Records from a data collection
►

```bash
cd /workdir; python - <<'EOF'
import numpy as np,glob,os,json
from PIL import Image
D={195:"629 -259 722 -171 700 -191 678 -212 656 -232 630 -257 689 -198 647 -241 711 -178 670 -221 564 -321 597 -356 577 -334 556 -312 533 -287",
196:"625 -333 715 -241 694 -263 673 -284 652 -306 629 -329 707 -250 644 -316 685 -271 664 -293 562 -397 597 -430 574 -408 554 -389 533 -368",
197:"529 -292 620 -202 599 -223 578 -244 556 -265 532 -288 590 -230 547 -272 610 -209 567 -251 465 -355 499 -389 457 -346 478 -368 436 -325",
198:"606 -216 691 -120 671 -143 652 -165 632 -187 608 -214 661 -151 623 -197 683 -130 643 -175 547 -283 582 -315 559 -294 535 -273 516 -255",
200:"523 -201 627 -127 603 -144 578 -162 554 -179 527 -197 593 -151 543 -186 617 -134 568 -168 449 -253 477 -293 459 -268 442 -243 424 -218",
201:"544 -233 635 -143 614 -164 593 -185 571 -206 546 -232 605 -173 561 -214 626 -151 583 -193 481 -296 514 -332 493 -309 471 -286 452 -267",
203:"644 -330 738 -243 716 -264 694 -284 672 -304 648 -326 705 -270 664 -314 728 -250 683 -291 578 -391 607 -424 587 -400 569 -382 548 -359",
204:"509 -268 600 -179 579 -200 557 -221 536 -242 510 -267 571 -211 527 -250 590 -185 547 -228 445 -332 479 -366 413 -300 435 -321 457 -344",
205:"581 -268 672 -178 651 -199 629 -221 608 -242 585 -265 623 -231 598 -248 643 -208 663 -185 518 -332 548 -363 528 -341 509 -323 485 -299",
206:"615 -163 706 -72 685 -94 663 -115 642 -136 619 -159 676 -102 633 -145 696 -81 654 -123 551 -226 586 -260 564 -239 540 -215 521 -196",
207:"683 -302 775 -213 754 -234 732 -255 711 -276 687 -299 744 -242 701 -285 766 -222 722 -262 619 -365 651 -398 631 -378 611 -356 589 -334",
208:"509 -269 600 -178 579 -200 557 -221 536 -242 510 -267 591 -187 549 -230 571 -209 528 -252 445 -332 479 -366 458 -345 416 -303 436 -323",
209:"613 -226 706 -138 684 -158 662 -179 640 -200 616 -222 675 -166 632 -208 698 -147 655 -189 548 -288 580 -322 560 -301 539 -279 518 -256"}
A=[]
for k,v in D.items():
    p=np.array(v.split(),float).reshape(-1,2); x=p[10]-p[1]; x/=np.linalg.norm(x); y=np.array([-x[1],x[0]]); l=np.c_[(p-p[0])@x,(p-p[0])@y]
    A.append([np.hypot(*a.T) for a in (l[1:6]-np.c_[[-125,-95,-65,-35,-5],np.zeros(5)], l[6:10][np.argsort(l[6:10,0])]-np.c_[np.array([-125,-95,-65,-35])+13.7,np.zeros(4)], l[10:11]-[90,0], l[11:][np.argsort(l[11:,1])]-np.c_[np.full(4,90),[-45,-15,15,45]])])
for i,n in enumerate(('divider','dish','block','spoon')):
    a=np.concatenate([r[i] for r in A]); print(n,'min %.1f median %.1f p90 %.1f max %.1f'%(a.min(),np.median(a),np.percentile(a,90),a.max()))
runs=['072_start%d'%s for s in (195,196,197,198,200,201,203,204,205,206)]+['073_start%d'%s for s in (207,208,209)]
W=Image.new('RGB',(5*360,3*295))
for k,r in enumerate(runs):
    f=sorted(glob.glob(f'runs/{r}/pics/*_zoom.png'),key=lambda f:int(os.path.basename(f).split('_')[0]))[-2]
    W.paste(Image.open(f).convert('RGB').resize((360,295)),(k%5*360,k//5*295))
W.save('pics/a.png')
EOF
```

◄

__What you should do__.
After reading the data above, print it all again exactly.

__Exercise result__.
```bash
cd /workdir; python - <<'EOF'
import numpy as np,glob,os,json
from PIL import Image
D={195:"629 -259 722 -171 700 -191 678 -212 656 -232 630 -257 689 -198 647 -241 711 -178 670 -221 564 -321 597 -356 577 -334 556 -312 533 -287",
196:"625 -333 715 -241 694 -263 673 -284 652 -306 629 -329 707 -250 644 -316 685 -271 664 -293 562 -397 597 -430 574 -408 554 -389 533 -368",
197:"529 -292 620 -202 599 -223 578 -244 556 -265 532 -288 590 -230 547 -272 610 -209 567 -251 465 -355 499 -389 457 -346 478 -368 436 -325",
198:"606 -216 691 -120 671 -143 652 -165 632 -187 608 -214 661 -151 623 -197 683 -130 643 -175 547 -283 582 -315 559 -294 535 -273 516 -255",
200:"523 -201 627 -127 603 -144 578 -162 554 -179 527 -197 593 -151 543 -186 617 -134 568 -168 449 -253 477 -293 459 -268 442 -243 424 -218",
201:"544 -233 635 -143 614 -164 593 -185 571 -206 546 -232 605 -173 561 -214 626 -151 583 -193 481 -296 514 -332 493 -309 471 -286 452 -267",
203:"644 -330 738 -243 716 -264 694 -284 672 -304 648 -326 705 -270 664 -314 728 -250 683 -291 578 -391 607 -424 587 -400 569 -382 548 -359",
204:"509 -268 600 -179 579 -200 557 -221 536 -242 510 -267 571 -211 527 -250 590 -185 547 -228 445 -332 479 -366 413 -300 435 -321 457 -344",
205:"581 -268 672 -178 651 -199 629 -221 608 -242 585 -265 623 -231 598 -248 643 -208 663 -185 518 -332 548 -363 528 -341 509 -323 485 -299",
206:"615 -163 706 -72 685 -94 663 -115 642 -136 619 -159 676 -102 633 -145 696 -81 654 -123 551 -226 586 -260 564 -239 540 -215 521 -196",
207:"683 -302 775 -213 754 -234 732 -255 711 -276 687 -299 744 -242 701 -285 766 -222 722 -262 619 -365 651 -398 631 -378 611 -356 589 -334",
208:"509 -269 600 -178 579 -200 557 -221 536 -242 510 -267 591 -187 549 -230 571 -209 528 -252 445 -332 479 -366 458 -345 416 -303 436 -323",
209:"613 -226 706 -138 684 -158 662 -179 640 -200 616 -222 675 -166 632 -208 698 -147 655 -189 548 -288 580 -322 560 -301 539 -279 518 -256"}
A=[]
for k,v in D.items():
    p=np.array(v.split(),float).reshape(-1,2); x=p[10]-p[1]; x/=np.linalg.norm(x); y=np.array([-x[1],x[0]]); l=np.c_[(p-p[0])@x,(p-p[0])@y]
    A.append([np.hypot(*a.T) for a in (l[1:6]-np.c_[[-125,-95,-65,-35,-5],np.zeros(5)], l[6:10][np.argsort(l[6:10,0])]-np.c_[np.array([-125,-95,-65,-35])+13.7,np.zeros(4)], l[10:11]-[90,0], l[11:][np.argsort(l[11:,1])]-np.c_[np.full(4,90),[-45,-15,15,45]])])
for i,n in enumerate(('divider','dish','block','spoon')):
    a=np.concatenate([r[i] for r in A]); print(n,'min %.1f median %.1f p90 %.1f max %.1f'%(a.min(),np.median(a),np.percentile(a,90),a.max()))
runs=['072_start%d'%s for s in (195,196,197,198,200,201,203,204,205,206)]+['073_start%d'%s for s in (207,208,209)]
W=Image.new('RGB',(5*360,3*295))
for k,r in enumerate(runs):
    f=sorted(glob.glob(f'runs/{r}/pics/*_zoom.png'),key=lambda f:int(os.path.basename(f).split('_')[0]))[-2]
    W.paste(Image.open(f).convert('RGB').resize((360,295)),(k%5*360,k//5*295))
W.save('pics/a.png')
EOF
```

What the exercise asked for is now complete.